O Raio do Cristo Rei


Ouvi dizer que o Cristo Rei, em Almada, foi atingido por um raio, alegadamente devido ao mau tempo. Sinceramente, não estou convencido desta última parte, muito embora no dia em causa tenha, de facto, chovido e trovejado imenso. Ainda assim, a circunstância de um raio ter caído precisamente ali (causando uma quebra de energia que desligou a iluminação natalícia do monumento)levanta questões pertinentes no campo teológico e também ao nível da ironia do destino.

(Vamos por pontos, porque… bem… porque é sempre giro criar alíneas ou numerar assuntos e coisas e itens e tal, seja no que for)

Ponto 1 – Nunca pensei que a justiça divina (diz o povo que uma das suas expressões mais fortes – se não mesmo a mais temida pelos tementes a Deus – é precisamente a queda de um raio) poderia fazer-se sentir sobre o Cristo Rei. E quem diz sobre o Cristo Rei, diz sobre basílicas, igrejas, santuários ou capelas. A provar isso, há uns anos visitei uma pequena capela que esteve envolta pelo fogo num incêndio de grandes proporções… mas que escapou à destruição, ao contrário de tudo o que estava à volta. Deus protegeu, claramente, a capela. Desta vez, não protegeu o Cristo Rei. Bem pelo contrário… mandou-lhe com um raio para cima.

Ponto 2 – Que terá feito o Cristo Rei para que o seu “Pai” se tenha enfurecido tanto, ao ponto de recorrer à sua “arma” mais poderosa como forma de reprimenda? Se Deus não esteve pelos ajustes, foi porque o “Filho” não fez das boas, apesar de estar sempre ali, parado, no mesmo sítio, já vai para umas décadas. Sim… também se pode pecar só por pensamentos… Terá sido isso?

Ponto 3 – Se o Cristo Rei fez asneira, isso quer dizer que se sentia com as costas quentes, pensando que a sua divindade lhe garantia de imunidade ou que simplesmente não é tão temente a Deus quanto o resto dos católicos? Ah… já para não falar que não deve ter grande respeito ao “Pai”, deitando por terra um exemplo que deveria dar a todos nós, quanto à lealdade familiar – “Honra o teu pai”, ordenam os mandamentos.

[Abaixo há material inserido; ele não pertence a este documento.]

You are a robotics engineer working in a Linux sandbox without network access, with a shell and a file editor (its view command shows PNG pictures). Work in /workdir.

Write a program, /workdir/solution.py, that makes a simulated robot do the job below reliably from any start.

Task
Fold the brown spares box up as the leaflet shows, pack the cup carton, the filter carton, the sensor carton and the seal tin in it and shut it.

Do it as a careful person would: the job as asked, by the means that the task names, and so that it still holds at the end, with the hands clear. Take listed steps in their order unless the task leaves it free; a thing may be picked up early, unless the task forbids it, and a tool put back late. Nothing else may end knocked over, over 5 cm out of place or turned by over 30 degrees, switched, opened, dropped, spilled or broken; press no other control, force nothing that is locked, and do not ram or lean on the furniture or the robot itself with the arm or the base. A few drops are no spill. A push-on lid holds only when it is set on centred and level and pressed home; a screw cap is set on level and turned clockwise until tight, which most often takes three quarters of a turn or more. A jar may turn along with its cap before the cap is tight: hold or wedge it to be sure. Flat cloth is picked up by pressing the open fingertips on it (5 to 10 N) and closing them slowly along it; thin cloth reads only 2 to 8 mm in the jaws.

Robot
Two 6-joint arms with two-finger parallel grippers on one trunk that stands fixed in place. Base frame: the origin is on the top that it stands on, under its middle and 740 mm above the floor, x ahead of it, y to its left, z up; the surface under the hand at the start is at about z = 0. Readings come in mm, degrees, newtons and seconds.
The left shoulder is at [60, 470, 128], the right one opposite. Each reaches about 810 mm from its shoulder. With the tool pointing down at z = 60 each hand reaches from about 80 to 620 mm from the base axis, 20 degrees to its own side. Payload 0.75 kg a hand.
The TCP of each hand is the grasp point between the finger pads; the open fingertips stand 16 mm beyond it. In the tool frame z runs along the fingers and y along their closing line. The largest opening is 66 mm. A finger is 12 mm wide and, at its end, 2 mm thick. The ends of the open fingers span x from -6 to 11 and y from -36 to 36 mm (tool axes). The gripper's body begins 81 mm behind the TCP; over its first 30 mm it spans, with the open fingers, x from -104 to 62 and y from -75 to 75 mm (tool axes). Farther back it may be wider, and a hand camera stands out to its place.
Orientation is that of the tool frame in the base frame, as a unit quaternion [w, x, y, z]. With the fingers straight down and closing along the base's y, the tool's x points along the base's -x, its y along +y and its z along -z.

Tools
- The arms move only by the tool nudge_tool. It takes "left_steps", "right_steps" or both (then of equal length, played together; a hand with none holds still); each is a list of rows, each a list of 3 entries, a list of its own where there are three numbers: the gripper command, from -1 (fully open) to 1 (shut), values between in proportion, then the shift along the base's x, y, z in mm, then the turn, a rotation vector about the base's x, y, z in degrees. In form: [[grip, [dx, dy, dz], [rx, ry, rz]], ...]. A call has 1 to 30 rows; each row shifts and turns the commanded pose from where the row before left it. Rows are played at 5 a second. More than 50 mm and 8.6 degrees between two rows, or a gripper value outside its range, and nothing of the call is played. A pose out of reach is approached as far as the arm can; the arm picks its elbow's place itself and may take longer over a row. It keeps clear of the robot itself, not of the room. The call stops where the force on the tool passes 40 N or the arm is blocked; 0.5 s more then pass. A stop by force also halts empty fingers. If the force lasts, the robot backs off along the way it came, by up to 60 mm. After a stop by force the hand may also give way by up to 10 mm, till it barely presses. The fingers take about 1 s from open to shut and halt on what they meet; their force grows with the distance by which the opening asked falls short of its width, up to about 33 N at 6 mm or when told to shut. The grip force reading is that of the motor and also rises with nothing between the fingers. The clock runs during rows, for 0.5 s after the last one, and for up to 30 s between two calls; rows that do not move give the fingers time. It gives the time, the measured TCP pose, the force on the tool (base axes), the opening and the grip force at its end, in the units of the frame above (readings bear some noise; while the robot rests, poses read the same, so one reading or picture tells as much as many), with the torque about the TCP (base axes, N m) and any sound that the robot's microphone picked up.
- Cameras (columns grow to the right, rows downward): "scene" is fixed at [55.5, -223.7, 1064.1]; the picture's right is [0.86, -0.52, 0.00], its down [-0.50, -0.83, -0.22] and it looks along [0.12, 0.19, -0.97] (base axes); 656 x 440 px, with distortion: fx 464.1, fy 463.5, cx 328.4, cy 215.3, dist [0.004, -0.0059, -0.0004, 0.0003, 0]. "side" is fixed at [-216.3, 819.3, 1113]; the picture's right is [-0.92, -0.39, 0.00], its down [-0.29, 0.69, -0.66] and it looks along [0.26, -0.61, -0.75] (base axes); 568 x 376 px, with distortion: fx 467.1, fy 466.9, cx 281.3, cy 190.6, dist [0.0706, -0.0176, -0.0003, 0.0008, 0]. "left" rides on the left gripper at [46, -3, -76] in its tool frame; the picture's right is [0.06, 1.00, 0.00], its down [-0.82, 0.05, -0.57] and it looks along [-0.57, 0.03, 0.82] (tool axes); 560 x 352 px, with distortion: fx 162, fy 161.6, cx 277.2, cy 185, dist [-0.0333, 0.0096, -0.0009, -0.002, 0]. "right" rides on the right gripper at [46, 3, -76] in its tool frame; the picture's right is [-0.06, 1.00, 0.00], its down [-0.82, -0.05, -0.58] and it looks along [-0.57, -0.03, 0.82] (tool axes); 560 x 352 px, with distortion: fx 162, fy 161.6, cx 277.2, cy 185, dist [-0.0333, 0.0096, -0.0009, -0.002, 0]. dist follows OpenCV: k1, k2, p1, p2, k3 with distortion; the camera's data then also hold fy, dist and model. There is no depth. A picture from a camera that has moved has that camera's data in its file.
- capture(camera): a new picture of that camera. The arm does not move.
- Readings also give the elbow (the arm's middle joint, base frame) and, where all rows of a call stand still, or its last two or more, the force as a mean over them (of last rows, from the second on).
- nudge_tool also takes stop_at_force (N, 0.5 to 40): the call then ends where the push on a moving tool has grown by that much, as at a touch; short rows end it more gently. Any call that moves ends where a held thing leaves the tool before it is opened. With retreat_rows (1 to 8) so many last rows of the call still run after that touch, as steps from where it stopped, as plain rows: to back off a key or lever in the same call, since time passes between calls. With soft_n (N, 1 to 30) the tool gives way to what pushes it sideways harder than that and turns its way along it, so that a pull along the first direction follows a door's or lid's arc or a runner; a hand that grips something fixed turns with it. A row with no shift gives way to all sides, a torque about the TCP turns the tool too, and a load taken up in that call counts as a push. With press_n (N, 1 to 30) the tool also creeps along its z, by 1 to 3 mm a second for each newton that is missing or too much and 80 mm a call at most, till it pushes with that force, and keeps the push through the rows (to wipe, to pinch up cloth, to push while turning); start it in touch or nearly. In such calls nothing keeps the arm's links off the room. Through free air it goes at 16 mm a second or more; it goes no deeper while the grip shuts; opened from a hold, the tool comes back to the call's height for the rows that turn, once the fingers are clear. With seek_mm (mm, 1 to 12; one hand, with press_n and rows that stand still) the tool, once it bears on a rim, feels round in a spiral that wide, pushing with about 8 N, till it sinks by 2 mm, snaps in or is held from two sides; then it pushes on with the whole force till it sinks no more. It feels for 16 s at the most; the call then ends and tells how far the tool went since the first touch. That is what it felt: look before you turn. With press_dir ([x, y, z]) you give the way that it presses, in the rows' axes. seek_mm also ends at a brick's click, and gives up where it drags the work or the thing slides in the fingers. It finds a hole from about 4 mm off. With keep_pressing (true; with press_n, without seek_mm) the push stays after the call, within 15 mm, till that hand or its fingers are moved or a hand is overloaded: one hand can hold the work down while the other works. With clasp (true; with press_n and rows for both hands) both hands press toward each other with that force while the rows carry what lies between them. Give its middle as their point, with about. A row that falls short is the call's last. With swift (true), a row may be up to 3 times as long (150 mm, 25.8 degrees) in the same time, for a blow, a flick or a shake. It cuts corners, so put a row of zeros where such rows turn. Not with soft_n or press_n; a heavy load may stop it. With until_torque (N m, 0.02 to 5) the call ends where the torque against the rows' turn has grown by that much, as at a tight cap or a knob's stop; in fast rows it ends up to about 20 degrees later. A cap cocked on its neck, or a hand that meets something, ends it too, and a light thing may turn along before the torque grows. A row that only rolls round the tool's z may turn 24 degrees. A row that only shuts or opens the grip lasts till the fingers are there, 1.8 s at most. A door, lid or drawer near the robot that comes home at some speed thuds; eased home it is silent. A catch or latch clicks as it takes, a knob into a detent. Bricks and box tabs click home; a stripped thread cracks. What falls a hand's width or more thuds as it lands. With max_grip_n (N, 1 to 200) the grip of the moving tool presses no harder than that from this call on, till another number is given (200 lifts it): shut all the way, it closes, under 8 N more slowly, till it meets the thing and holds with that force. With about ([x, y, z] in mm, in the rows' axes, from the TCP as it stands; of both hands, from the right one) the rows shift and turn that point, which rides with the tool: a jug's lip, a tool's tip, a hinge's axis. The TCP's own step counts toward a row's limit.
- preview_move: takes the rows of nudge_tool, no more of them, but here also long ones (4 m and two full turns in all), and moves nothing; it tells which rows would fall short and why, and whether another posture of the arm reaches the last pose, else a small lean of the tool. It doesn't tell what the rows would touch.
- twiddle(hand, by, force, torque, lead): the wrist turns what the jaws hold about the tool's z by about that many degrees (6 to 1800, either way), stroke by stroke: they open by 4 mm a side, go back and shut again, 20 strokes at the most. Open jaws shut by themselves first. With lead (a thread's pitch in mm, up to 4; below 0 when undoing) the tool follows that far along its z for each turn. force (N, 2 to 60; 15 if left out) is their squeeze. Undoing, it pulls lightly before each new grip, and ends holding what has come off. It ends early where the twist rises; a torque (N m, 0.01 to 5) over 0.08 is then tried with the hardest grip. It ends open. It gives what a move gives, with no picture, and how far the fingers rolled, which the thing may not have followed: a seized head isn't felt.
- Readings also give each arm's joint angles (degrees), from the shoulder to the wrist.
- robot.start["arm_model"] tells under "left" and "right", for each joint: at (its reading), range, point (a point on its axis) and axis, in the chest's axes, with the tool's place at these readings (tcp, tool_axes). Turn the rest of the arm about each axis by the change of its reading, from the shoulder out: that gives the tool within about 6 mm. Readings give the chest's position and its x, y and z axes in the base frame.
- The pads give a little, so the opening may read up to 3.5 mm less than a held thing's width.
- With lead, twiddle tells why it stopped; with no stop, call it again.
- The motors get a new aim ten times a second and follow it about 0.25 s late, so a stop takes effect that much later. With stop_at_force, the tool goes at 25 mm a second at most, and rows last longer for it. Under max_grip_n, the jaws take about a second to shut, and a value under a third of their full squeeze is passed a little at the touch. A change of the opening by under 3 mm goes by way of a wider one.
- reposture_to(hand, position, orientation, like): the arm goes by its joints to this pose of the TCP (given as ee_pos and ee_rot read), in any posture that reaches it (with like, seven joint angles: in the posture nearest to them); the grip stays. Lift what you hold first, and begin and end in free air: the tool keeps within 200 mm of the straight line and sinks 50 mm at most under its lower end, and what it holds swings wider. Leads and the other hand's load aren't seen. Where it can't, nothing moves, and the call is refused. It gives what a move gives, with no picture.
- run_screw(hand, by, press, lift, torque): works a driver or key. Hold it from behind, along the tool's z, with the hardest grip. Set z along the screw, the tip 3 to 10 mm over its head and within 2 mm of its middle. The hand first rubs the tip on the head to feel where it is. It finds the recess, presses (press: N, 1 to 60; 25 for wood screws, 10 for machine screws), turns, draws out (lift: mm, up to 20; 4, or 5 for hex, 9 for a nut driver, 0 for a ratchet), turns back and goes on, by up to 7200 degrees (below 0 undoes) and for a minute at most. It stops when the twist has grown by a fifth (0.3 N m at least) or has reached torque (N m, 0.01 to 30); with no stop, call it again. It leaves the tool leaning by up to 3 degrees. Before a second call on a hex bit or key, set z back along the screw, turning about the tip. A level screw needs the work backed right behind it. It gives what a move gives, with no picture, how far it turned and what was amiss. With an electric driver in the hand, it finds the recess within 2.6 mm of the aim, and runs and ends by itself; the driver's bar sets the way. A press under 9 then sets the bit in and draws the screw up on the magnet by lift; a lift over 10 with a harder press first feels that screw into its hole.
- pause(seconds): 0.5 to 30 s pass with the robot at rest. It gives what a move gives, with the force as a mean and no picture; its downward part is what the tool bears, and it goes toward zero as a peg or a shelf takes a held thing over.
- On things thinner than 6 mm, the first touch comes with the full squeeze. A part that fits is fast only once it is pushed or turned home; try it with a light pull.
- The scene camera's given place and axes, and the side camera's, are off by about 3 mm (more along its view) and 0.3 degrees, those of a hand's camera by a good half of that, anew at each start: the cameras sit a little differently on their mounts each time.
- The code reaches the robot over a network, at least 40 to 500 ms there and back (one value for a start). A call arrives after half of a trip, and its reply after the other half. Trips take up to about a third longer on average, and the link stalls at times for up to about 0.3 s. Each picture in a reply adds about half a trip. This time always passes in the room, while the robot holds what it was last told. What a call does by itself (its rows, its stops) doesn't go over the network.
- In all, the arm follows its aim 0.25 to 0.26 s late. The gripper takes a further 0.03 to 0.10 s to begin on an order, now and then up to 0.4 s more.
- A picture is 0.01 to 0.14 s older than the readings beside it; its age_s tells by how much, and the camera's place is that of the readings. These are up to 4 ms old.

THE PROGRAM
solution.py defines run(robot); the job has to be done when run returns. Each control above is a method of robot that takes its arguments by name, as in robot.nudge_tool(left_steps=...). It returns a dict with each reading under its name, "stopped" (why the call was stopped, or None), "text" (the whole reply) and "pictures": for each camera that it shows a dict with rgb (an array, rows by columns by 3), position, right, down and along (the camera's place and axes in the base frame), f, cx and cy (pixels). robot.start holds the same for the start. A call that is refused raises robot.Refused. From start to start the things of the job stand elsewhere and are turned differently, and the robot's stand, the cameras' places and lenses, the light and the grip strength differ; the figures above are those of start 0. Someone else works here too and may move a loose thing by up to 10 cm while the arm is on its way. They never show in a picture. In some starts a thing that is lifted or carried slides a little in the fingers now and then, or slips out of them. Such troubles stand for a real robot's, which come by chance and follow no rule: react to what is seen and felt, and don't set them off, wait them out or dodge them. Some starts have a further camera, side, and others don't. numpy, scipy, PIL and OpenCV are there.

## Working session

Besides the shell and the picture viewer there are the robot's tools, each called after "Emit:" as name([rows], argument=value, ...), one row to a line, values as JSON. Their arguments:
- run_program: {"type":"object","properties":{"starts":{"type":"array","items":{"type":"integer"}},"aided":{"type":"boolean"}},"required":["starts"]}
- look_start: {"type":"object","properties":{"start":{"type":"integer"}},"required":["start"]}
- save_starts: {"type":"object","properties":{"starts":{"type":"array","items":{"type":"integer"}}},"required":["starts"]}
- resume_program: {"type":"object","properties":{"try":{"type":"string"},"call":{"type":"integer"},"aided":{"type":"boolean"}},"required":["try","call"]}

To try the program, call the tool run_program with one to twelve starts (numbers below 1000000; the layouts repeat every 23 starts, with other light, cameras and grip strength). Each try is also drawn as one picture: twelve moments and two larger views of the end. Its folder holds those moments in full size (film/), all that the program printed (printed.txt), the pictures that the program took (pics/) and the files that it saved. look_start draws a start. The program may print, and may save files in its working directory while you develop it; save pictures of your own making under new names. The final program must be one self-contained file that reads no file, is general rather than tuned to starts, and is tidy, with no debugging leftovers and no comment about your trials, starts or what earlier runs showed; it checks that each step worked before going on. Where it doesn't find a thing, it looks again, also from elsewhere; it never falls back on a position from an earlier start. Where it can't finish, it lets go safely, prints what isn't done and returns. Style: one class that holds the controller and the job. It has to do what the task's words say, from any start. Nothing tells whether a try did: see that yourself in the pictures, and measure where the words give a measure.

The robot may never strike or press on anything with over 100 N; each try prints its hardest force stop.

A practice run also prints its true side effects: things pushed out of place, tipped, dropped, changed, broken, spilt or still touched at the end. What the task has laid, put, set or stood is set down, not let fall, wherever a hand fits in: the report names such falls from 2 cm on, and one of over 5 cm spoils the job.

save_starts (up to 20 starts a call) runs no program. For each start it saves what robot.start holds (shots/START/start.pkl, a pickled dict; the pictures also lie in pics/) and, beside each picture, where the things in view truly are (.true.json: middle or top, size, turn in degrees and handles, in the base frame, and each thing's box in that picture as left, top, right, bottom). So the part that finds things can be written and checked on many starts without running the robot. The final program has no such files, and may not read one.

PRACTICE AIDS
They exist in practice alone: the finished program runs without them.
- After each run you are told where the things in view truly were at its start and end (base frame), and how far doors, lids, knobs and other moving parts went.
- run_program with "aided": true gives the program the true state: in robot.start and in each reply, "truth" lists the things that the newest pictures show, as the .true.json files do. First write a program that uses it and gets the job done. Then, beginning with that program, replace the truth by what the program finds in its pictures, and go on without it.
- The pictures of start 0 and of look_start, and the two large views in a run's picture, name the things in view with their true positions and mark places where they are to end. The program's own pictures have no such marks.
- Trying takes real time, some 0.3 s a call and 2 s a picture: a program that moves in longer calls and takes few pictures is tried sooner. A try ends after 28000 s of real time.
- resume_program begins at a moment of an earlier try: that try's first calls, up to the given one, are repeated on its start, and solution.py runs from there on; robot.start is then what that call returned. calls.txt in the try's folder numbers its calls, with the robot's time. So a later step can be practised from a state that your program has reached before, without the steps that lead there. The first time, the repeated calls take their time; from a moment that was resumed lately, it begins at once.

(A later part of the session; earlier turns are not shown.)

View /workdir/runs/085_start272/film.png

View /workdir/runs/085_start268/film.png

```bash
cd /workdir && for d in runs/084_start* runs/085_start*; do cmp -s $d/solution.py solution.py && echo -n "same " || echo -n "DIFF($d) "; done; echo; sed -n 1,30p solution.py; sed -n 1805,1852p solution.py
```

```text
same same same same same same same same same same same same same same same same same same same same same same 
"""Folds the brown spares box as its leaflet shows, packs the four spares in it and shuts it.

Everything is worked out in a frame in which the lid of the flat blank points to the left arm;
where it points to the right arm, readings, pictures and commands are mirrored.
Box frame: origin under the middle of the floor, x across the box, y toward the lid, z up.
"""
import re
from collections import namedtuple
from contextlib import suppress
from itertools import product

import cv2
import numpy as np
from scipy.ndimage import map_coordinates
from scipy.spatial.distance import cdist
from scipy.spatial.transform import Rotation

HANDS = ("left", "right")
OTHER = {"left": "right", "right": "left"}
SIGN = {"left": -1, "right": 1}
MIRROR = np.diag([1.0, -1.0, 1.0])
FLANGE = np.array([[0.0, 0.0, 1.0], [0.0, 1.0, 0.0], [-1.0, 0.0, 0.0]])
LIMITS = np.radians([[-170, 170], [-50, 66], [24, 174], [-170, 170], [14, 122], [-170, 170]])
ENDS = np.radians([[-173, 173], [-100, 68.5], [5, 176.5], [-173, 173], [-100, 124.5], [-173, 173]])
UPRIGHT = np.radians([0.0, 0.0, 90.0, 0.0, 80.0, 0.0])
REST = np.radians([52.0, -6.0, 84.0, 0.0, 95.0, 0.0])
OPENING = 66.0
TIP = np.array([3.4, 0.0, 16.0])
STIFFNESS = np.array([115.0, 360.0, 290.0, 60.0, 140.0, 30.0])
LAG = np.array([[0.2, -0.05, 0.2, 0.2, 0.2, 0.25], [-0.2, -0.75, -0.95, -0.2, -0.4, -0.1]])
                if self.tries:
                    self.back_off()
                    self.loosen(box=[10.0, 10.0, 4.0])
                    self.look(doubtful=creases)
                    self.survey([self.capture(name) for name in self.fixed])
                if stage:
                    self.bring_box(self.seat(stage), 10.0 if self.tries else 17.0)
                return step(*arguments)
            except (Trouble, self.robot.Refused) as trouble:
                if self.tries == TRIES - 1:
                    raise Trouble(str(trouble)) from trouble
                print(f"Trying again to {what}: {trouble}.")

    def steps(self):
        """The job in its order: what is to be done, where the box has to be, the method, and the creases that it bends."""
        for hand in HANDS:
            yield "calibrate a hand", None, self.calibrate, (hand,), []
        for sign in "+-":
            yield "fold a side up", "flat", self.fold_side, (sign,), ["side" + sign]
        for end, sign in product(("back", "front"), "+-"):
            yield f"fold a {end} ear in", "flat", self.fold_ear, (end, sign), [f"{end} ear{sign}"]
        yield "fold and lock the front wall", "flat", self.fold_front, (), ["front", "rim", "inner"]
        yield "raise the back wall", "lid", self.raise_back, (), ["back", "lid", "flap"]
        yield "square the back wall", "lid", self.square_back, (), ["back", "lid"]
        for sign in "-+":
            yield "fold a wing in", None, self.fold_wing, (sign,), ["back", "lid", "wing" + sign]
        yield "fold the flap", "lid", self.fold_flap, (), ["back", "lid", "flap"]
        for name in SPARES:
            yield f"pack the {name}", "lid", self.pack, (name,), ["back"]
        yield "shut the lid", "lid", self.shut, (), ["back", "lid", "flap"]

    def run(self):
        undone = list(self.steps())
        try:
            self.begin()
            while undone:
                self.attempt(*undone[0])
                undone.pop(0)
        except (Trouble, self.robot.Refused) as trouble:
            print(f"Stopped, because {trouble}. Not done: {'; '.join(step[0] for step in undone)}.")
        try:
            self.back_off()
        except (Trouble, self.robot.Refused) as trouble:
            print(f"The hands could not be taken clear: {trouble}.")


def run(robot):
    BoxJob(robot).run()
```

Ponto 4 – Ao lançar um raio sobre o monumento, Deus – parece-me – afirma-se ele próprio como uma espécie de “Pai Tirano”, imortalizado pelo velhinho filme português, do início dos anos 40. Algo absolutamente inesperado num pai tantas vezes adjectivado de “bondoso”, “clemente” e “tolerante”. Ainda para mais, quando direcciona a sua dura justiça sobre um filho (quando o mais usual é defender-se os elementos da família). Será Deus pior chefe de família do que aquilo que pensamos?

Ponto 5 – (e já que falamos em família) Onde está a reacção do irmão mais velho do Cristo Rei, o Cristo Redentor do Rio de Janeiro? Se é estranha toda a ocorrência de o Cristo Rei ter levado com um raio em cima (muito provavelmente, lançado pelo próprio “Pai”), mais estranha é a ausência de uma reacção da família; no caso, do irmão da vítima. Mesmo que tenha medo de represálias parentais, ficava bem ao Cristo Redentor uma palavrinha sobre esta questiúncula familiar, não ficava?

Questões que, desde o sucedido, ainda ninguém esclareceu cabalmente, o que é pena. Mas talvez também isto tenha uma razão de ser. Sem estas explicações, qualquer cristão pensará agora duas vezes antes de pôr “o pé em ramo verde” ou “a pata na poça”. Se o Filho de Deus leva com um raio e é quem é… então todos os outros filhos de Deus (sem a ligação umbilical ao Criador nem a vantagem de serem feitos de pedra) têm mesmo de se “pôr a pau”, correndo o risco de – caso contrário – aumentar drasticamente a ocorrência de violentas “trovoadas” um pouco por todo o lado, dizimando os pecadores. Diz o povo que Deus escreve direito por linhas tortas. Será que é a este tipo de coisas que o ditado se refere?